Aw, thank you! Gatiss does do a pretty excellent cheeky smile, haha. (Click here for the pick-up line being referred to.)
“I’d like to get some from you… And I’m not talking about cigarettes.”
“Would you let me come into your ‘cab’ with my 'harpoon’?”
“Will you be my division?”
“If you were my holiday, I wouldn’t need to fancy another one.”
“My chemical defect for you could never put me on the losing side.”
“If I met you at work, I’d totally leave my number under a dish.”
“You make me go ‘Oh my GAAAAAWD!’ more than a hydraulic bed.”
“I can shoot it so far, not even Vatican Cameos will save you.”
“It’s a good thing I find breathing boring, because you take my breath away.”
“Shall I show you the code to my safe?”
“I regret deleting the solar system, because you are out of this world.”
“When I say ‘Vatican Cameos!’ I want you to go down… on me.” Submitted by tophatsandfedoras.
“Do I want to see some more of you?

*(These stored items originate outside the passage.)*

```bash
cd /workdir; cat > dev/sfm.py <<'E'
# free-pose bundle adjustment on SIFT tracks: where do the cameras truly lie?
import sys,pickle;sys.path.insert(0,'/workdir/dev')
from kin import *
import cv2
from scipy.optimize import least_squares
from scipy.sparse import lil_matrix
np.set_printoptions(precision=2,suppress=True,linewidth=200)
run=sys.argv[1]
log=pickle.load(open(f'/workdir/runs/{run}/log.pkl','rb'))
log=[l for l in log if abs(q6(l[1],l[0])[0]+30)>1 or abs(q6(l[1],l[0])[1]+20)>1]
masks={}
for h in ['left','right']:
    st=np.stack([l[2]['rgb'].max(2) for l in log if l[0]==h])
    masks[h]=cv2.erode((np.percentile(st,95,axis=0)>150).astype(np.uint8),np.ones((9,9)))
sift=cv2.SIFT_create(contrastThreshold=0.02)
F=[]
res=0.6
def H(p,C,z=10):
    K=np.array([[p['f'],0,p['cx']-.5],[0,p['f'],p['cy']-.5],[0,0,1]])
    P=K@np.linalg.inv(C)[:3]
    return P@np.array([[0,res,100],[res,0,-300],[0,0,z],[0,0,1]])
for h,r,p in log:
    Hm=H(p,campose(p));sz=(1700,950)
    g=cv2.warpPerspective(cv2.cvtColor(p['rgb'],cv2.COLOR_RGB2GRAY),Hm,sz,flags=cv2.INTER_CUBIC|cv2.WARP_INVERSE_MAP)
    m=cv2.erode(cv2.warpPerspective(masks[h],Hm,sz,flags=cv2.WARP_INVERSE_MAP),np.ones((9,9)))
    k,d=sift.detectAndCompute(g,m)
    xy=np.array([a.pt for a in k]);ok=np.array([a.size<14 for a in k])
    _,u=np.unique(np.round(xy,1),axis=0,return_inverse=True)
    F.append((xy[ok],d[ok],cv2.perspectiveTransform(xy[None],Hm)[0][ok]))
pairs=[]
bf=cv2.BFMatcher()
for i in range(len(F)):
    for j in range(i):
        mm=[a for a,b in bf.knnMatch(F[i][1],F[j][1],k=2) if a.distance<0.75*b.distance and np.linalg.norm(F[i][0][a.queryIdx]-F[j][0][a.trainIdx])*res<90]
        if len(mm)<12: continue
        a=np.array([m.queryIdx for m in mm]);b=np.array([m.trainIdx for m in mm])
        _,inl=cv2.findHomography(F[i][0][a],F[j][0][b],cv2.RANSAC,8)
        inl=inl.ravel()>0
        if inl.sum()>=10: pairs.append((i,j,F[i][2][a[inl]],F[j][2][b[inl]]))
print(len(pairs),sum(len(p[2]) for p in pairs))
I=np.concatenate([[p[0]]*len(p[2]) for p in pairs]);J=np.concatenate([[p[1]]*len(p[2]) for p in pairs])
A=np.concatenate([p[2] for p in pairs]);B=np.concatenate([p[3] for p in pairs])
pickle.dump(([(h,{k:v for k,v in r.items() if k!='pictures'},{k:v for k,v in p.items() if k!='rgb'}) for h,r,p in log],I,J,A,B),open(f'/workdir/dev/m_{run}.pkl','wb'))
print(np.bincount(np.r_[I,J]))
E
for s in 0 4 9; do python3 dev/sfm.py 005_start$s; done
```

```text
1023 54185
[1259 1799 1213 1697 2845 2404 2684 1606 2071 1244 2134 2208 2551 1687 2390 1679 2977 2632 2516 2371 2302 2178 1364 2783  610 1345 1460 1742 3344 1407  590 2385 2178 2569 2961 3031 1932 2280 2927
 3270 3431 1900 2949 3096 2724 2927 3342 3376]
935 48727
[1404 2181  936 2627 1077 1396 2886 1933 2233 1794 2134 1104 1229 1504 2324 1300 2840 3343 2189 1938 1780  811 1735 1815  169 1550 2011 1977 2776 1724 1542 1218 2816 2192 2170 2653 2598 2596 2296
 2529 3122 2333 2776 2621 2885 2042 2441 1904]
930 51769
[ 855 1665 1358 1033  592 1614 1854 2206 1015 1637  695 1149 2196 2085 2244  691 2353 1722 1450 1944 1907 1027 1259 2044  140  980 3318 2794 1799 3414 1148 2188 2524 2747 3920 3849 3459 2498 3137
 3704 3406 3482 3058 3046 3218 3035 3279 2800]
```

Oh, God yes.”
“I would chase you all over London even if my limp wasn’t psychosomatic.”
“The flirting’s not over. I could never have enough of you.”
“I would rather have you than the skull.” Submitted by anonymous.
“How’d you like to help me make child number six?” Submitted by tophatsandfedoras.
“You. Me. Three continents. How about it?”